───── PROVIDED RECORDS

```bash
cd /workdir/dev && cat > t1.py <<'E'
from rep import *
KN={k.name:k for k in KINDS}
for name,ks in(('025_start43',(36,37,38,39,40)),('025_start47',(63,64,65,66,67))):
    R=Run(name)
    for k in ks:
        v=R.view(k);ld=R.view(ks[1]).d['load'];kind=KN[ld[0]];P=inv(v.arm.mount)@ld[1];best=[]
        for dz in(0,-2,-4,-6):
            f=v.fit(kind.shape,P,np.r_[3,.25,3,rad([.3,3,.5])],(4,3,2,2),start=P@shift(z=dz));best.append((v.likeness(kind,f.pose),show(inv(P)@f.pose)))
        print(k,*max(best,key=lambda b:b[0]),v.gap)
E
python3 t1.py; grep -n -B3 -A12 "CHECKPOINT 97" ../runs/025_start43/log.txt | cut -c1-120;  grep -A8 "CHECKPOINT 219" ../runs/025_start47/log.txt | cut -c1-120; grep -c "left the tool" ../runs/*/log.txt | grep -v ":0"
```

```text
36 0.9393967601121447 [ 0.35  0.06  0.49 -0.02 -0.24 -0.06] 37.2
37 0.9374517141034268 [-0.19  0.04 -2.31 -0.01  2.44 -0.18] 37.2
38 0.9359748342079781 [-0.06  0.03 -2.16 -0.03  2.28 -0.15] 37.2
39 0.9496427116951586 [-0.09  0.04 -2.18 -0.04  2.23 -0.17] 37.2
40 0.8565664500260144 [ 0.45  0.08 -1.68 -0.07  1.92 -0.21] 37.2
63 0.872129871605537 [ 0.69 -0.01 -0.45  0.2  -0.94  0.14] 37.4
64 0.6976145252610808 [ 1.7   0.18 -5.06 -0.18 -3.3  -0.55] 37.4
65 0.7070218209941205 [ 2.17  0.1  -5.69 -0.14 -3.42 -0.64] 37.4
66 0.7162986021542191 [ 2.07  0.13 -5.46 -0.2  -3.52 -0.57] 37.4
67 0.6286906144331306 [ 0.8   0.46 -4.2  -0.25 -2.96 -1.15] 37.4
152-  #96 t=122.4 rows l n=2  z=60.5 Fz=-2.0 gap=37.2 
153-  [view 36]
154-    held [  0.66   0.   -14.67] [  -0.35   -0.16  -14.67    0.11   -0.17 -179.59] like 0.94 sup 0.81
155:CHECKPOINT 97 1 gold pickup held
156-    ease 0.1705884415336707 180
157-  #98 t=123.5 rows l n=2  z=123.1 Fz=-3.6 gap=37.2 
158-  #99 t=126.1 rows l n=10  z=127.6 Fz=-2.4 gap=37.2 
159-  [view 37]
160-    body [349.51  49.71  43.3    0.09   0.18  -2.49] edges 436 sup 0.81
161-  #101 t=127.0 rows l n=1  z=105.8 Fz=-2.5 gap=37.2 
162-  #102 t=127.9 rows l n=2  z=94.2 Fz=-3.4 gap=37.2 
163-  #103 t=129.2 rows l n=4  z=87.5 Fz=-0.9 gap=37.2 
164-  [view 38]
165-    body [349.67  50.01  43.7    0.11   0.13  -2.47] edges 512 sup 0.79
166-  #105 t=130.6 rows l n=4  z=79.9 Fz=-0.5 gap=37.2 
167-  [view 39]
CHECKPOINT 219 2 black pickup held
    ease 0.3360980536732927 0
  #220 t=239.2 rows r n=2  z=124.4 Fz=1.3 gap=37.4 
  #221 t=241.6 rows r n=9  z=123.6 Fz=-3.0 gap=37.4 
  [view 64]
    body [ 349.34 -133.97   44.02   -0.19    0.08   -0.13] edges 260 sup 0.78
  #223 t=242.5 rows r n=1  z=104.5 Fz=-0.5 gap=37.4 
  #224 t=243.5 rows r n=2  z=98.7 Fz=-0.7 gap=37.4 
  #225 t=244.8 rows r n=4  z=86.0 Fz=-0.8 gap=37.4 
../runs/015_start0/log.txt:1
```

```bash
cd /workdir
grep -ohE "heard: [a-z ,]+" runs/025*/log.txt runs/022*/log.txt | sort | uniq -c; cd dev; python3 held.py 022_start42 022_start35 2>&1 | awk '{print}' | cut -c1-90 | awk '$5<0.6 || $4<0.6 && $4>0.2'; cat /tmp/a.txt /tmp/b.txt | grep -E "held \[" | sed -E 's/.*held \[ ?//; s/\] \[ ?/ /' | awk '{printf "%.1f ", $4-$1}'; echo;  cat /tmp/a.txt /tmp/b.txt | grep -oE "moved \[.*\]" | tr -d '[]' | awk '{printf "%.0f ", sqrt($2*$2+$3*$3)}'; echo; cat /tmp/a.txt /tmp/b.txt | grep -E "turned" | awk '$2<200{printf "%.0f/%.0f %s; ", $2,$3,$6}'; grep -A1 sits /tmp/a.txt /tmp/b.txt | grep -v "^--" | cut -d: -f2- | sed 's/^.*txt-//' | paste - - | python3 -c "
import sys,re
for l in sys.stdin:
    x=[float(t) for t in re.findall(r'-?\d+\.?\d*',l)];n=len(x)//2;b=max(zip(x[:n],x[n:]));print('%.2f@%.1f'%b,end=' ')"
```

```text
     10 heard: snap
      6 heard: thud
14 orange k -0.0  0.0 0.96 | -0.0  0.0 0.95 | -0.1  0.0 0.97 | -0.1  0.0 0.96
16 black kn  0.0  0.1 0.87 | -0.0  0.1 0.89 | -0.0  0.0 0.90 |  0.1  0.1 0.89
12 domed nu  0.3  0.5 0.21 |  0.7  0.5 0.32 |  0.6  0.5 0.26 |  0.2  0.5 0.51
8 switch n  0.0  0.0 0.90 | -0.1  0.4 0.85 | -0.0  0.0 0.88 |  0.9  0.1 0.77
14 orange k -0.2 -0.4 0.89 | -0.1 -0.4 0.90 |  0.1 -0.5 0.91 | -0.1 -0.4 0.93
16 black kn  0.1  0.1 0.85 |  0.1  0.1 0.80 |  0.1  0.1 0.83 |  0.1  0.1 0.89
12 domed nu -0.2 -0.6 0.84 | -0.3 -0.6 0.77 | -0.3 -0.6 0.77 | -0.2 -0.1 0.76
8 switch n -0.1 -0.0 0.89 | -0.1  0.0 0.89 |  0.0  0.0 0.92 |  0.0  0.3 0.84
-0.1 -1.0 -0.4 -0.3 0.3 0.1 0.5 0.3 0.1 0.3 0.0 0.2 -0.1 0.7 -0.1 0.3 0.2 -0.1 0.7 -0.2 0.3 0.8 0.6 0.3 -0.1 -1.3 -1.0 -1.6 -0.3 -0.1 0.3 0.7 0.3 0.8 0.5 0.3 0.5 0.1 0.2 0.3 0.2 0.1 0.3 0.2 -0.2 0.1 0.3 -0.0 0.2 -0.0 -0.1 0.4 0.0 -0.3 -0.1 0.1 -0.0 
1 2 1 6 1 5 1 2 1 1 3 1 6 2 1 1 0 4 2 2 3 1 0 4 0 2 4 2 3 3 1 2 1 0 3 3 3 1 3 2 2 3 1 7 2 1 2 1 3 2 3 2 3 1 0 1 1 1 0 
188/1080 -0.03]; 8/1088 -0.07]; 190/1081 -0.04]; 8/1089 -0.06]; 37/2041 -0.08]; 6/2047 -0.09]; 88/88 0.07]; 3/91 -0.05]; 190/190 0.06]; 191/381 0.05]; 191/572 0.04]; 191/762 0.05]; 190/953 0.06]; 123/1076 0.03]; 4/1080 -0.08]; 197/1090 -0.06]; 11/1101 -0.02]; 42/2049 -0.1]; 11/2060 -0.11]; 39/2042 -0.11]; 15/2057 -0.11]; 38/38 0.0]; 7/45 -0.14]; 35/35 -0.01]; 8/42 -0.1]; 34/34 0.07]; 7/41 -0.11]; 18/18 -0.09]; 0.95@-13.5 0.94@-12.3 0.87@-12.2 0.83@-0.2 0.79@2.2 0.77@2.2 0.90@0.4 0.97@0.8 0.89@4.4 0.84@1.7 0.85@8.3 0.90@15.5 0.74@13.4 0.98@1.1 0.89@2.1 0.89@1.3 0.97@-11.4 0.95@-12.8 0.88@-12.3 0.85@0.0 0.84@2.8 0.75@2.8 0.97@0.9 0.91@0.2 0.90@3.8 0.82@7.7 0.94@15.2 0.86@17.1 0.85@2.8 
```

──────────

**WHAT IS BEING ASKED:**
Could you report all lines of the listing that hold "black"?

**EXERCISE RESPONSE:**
CHECKPOINT 219 2 black pickup held
16 black kn  0.0  0.1 0.87 | -0.0  0.1 0.89 | -0.0  0.0 0.90 |  0.1  0.1 0.89
16 black kn  0.1  0.1 0.85 |  0.1  0.1 0.80 |  0.1  0.1 0.83 |  0.1  0.1 0.89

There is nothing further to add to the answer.